Renault: It might be a good idea for you to disappear from Casablanca for a while. There’s a Free French garrison over at Brazzaville. I could be induced to arrange a passage.

Rick: My letter of transit? I could use a trip. But it doesn’t make any difference about our bet. You still owe me ten thousand franks.

Renault: And that ten thousand francs should pay our expenses.

Rick: Our expenses?

Renault: Uh huh.

Rick: Louis, I think this is the beginning of a beautiful friendship. 

To avoid turning two admirably hard-nosed characters into out and out idealists, Casablanca’s writers masterfully maintain both character’s witty opportunism in the form of their bet. Moreover, each line of dialogue in this scene sees a reversal of greatly compacted meaning: representing a shift of values and rebuttals between each character as they, and the film, converge upon one core value- friendship.

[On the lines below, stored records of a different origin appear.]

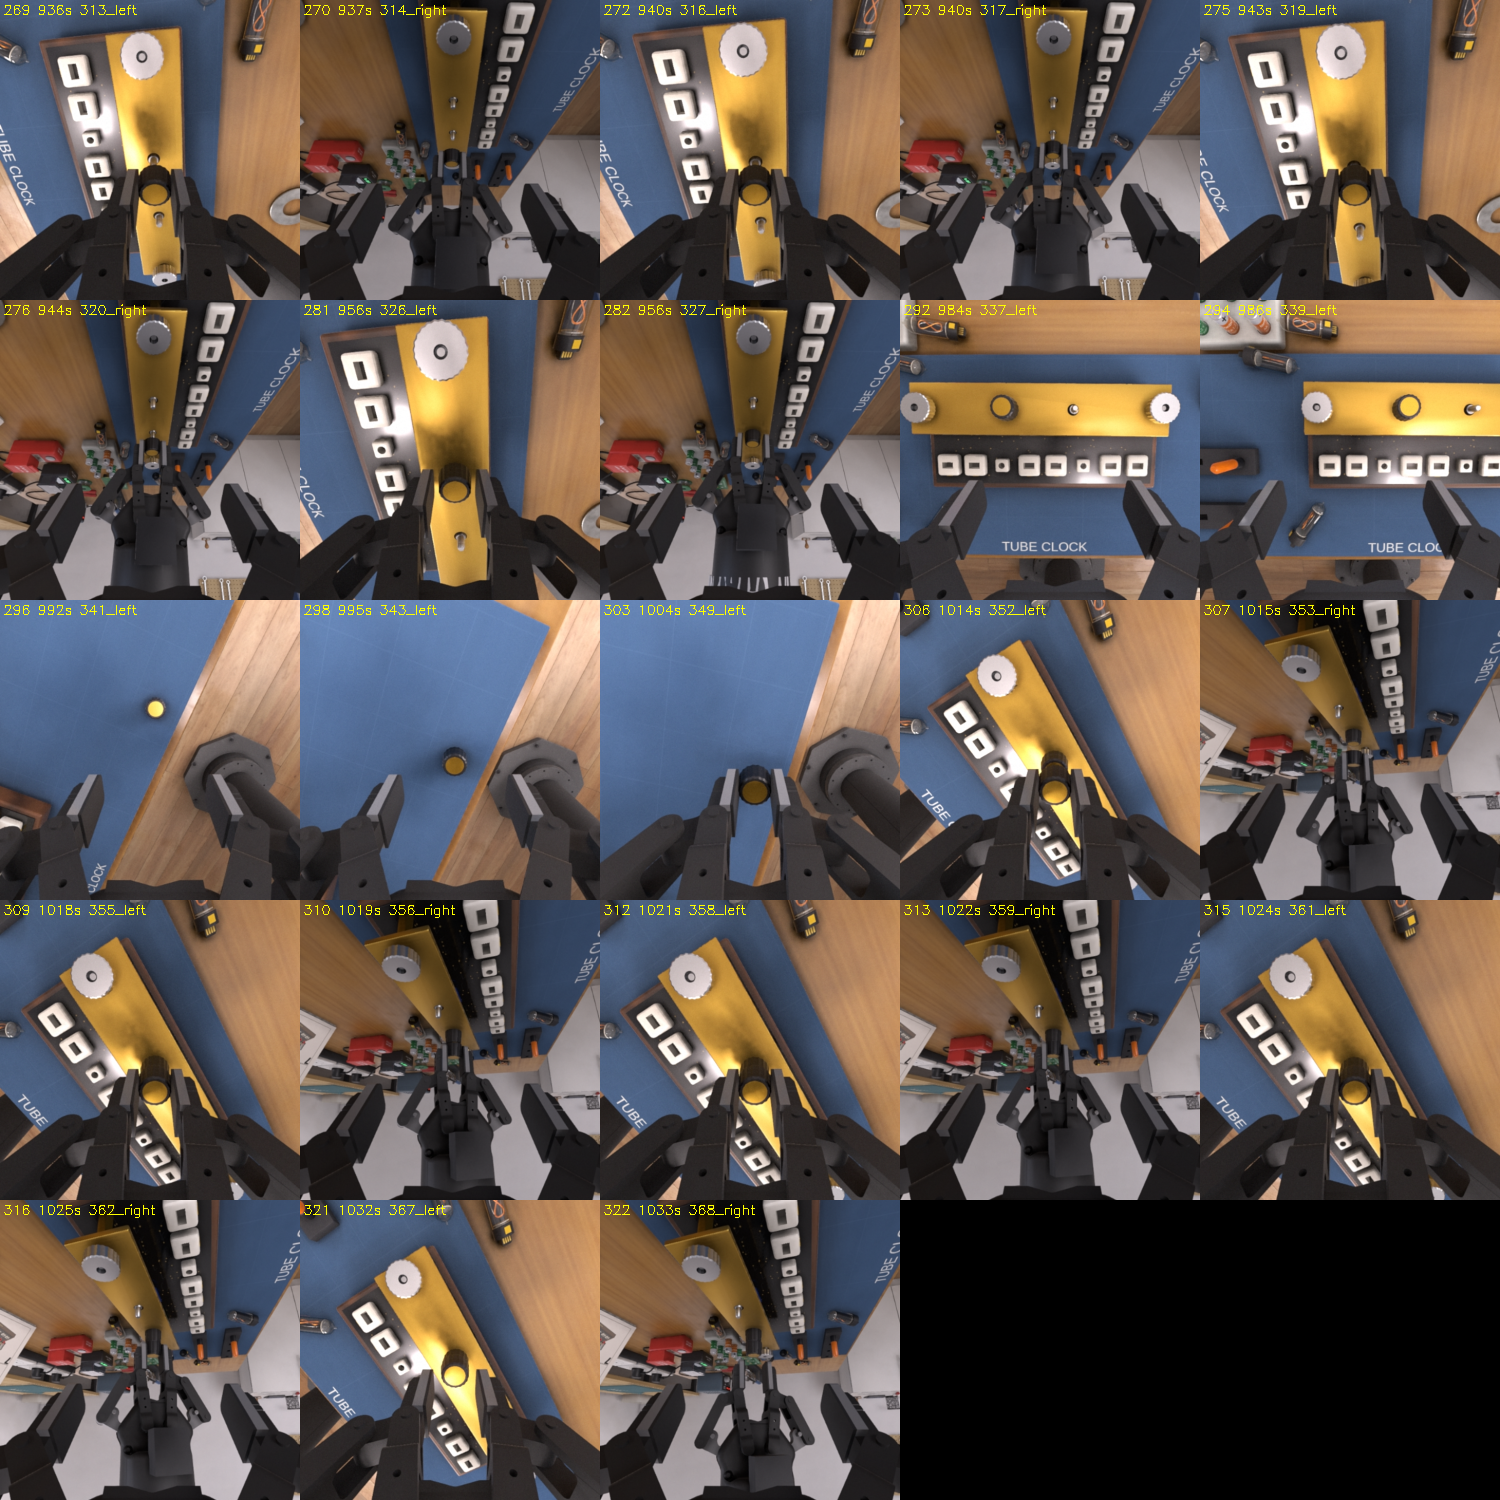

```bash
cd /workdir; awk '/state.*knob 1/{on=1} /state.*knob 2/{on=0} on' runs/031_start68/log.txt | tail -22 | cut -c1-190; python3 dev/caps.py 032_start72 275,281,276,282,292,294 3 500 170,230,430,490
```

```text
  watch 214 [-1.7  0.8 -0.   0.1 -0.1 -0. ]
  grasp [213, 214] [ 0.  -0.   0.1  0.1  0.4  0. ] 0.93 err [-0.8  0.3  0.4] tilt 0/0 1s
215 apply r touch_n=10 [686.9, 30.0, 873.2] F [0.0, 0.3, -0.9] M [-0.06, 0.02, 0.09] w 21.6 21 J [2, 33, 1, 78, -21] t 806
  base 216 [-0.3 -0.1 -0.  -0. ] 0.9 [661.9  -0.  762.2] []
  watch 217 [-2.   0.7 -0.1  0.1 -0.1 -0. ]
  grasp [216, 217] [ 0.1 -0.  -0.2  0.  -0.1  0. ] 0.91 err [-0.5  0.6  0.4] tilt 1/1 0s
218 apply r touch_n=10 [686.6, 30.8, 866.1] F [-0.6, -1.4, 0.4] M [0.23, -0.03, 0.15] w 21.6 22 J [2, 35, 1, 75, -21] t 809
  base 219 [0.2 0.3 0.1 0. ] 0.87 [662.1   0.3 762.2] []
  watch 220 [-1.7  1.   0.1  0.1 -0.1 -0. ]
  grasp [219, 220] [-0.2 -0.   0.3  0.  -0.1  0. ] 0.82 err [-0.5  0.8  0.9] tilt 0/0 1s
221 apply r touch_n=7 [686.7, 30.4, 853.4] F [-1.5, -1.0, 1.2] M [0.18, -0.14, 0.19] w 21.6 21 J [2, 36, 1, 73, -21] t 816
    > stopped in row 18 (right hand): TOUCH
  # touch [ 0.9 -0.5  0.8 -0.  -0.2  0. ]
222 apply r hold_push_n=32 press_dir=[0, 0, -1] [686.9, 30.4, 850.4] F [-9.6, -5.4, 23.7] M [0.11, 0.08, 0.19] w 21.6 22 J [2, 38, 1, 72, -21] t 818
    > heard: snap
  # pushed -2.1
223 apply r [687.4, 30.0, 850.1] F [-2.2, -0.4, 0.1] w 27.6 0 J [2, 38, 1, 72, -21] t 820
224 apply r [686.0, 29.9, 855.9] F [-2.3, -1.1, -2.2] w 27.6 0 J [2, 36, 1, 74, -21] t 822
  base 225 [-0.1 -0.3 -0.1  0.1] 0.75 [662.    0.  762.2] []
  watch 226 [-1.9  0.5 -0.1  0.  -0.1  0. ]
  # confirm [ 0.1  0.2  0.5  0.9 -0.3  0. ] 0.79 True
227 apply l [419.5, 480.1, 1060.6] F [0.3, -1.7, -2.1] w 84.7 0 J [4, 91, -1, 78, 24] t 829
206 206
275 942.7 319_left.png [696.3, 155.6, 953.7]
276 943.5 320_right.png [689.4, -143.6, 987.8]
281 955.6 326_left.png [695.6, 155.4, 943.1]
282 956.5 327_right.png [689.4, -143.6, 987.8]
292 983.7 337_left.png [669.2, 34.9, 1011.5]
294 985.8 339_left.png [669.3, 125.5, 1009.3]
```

Notice the effortless toing and froing of this dialogue, embodying perfectly what John Truby calls ‘symphonic dialogue’: “I could be induced to arrange a passage”/ “I could use a trip”, “You still owe me ten thousand franks/ and that ten thousand franks should pay…”, “our expenses”/ “our expenses?”. 

Like Pride and Prejudice this tennis-match of conversational finessing represents a coming together of equals in union, with Rick the protagonist and Renault the antagonist. Like Black Panther, their goal- the ten thousand franks- is mutually exclusive. The Casablancan double reversal is not only artful conversational mastery. Alongside ‘Black Panther’ and ‘Pride and Prejudice’, Casablanca shows us that personal change is most successful not only when one is faced by a strong adversary who challenges their values, but that the clash of values in itself can lead to great learning and self-discovery.

Double or Nothing? 

It should be noted that the absence of a double reversal does not necessitate a bad film. For instance, ‘The Dark Knight’ does not display a double reversal. It’s antagonist, the Joker, doesn’t change. Instead the Joker undergoes a flat arc; destructively affecting his environment through sticking to his belief that as there is no objective morality to society, one can do as they please.

The hero can also be the flat arc agent of change. This is seen in the development of heroes such as Katniss Everdeen  and Thor (post film one); where it is other characters these heroes are changing, not themselves. Like the Joker they stick to their ‘truth’- their overarching vision for the values that should govern their society.

However, the presence of a double reversal always indicates great storytelling. For a character change within the protagonist and antagonist to make sense, and thus be a double reversal, the constituent elements of story and character must be deftly weaved throughout to present the moral oppositions, archetypes, goals that are being competed over, and in turn the self-revelation of the two main characters.

Likewise, personal change in life sometimes can only come about through heated conflict. So next time you are faced by an antagonistic force: an arguing relative, a classroom arch-enemy, a blossoming love interest, face their values directly. You and your antagonist may each experience a self-revelation, a change of values, and, most importantly- a double reversal.